Occupy London at St. Paul’s Cathedral Cost Police $1.5M
Occupy London protesters who camped outside St. Paul’s Cathedral for more than four months cost City of London Police more than 911,000 pounds ($1.5 million) to monitor, according to their response to a Freedom of Information request.
The protest encampment, the anti-capitalism campaigners’ largest in London, cost 525,257 pounds to move officers from other duties and 386,434 pounds in expenses such as overtime, City of London Police said in an e-mail.
The police said the cost didn’t include three other protest camps and squats formed in and around the City of London. No employment hours were lost to staff injury in policing the movement, according to the e-mail.
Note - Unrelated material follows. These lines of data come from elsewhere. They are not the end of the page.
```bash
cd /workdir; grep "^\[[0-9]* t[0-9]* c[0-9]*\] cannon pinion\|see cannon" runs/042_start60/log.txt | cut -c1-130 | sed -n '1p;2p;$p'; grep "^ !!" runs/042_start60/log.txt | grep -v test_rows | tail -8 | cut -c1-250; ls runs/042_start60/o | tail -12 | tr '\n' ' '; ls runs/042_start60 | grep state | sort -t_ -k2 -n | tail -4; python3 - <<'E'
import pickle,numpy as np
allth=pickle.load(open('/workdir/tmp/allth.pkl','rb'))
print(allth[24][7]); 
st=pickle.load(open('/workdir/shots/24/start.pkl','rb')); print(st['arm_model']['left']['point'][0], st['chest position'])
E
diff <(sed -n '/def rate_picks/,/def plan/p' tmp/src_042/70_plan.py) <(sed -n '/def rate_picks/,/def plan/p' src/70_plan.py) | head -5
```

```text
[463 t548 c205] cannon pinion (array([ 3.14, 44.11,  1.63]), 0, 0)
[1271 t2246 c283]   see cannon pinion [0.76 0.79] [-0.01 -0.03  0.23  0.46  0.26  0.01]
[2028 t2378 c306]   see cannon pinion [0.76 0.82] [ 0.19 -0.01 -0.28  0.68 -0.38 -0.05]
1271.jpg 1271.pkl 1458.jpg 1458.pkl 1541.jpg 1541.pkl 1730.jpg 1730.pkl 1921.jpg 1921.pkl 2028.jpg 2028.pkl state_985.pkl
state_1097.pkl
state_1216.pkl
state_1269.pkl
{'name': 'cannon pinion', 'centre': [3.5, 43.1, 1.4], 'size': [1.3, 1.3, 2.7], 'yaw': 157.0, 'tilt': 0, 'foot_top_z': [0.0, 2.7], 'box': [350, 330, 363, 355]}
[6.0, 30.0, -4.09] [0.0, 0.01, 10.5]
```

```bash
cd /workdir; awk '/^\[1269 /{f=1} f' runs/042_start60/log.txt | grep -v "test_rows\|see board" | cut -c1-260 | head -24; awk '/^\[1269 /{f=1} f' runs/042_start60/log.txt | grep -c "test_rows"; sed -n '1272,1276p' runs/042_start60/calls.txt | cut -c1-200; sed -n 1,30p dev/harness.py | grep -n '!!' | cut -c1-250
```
Wealth disparities fueled protests around the globe last year. The Occupy Movement began in September, when protesters took up residence in New York’s Zuccotti Park to highlight the plight of Americans who suffered even as the largest U.S. banks recovered from the 2008 financial crisis.
Demonstrators inspired by the Occupy Wall Street protests in New York moved to St. Paul’s in October, leading to the cathedral’s temporary closure later that month. Police dismantled tents and makeshift shelters as they evicted Occupy London demonstrators from their campsite outside St. Paul’s on Feb. 28.
Evicting protesters from their encampment around City Hall in November cost Los Angeles taxpayers $2.35 million, officials said Dec. 23. The New York police department spent $7 million in overtime on the protests, while Boston spent $575,000, the Associated Press reported in November.